Photo: Will the real Ben Bernanke please stand up?
Burn After Reading: go see this movie so we can talk about it and I can figure out if I really liked it. I didn't NOT like it, which is probably the worst way to describe something ever; if the Esq ever says "Well I don't NOT like you", I will say "Well I'm not going to NOT kick you in the weiner"--then I will proceed to NOT-NOT set our house on fire.
I can count on one hand the Brad Pitt films I've enjoyed: Fight Club, Mr. & Mrs. Smith, Ocean's Eleven, Snatch, and Se7en. Had I seen Babel or The Mexican, I'm sure I would have liked them, too, but I'm over it now. Burn After Reading might not have been the best Coen brothers film, but it certainly was the funniest character Brad Pitt has ever played. I always wondered if he could play really, really dumb, without being retarded. Turns out he can; I felt he stole the show, even thought his part was somewhat minor. I laughed out loud every time he was onscreen, and not just because he looked like a giant douche-y douchebag.

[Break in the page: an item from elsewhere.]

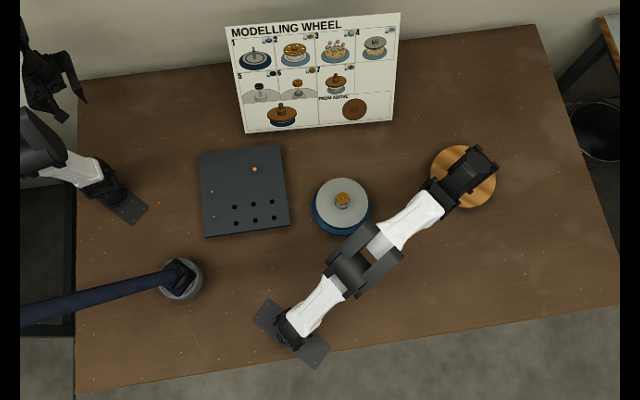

I never got that whole BRAD PITT IS THE SEXIEST MAN ALIVE thing... yeah, I guess he's all right, but a tad bit on the Ken doll side. Truthfully, I think Angelina makes him look more interesting, physically. I also think he's getting better looking with age, lucky bastard. I always wondered... if women across the country are fantasizing about Brad Pitt while having sex with their partners, who is Angelina Jolie fantasizing about? I would hope it would be someone like Boris Yeltsin or Roseanne Barr, just to make the world more balanced, but she probably just looks into a mirror.
I totally stole this video from Heather over at dooce.com, but since she ganked it from Metafilter, it's really just a pyramid scheme of blog theft (although I prefer to think of it as the Circle of Life--Elton John's circle, if you were wondering). This is the type of video that makes you wonder, 'Am I on acid?' After you've figured out that you're not--it's only Wednesday, after all, and acid is more of a 3-day weekend type of thing--you'll have to watch it again. As Heather pointed out, you will either love it or hate it, but she introduced it more eloquently than me. Than I. Than me. Than I. Basically, hers was better.
The actor reminds me of my little brother, Sam, for some reason, which is awesome and unfortunate at the very same time. Not physically, mind you--my little brother doesn't hail from Fraggle Rock like this strangefellow--but the turn of phrase (charming!) and the over-acting (delightful!) reminded me of Sammywhammy. And so I have to post it, and then laugh and laugh and laugh and laugh... even though sometimes I get it, and sometimes I don't. But I DO keep repeating the phrases I NEED YOUR TEETH FOR MY LONELY HEARTS' CLUB BAND, SPENCER and YOU RAMBUNCTIOUS LITTLE INFANT. I wish I had written this deplorable and fantastical "screenplay". It's brilliant. A tall drink of water, if you will. Enjoy, or not.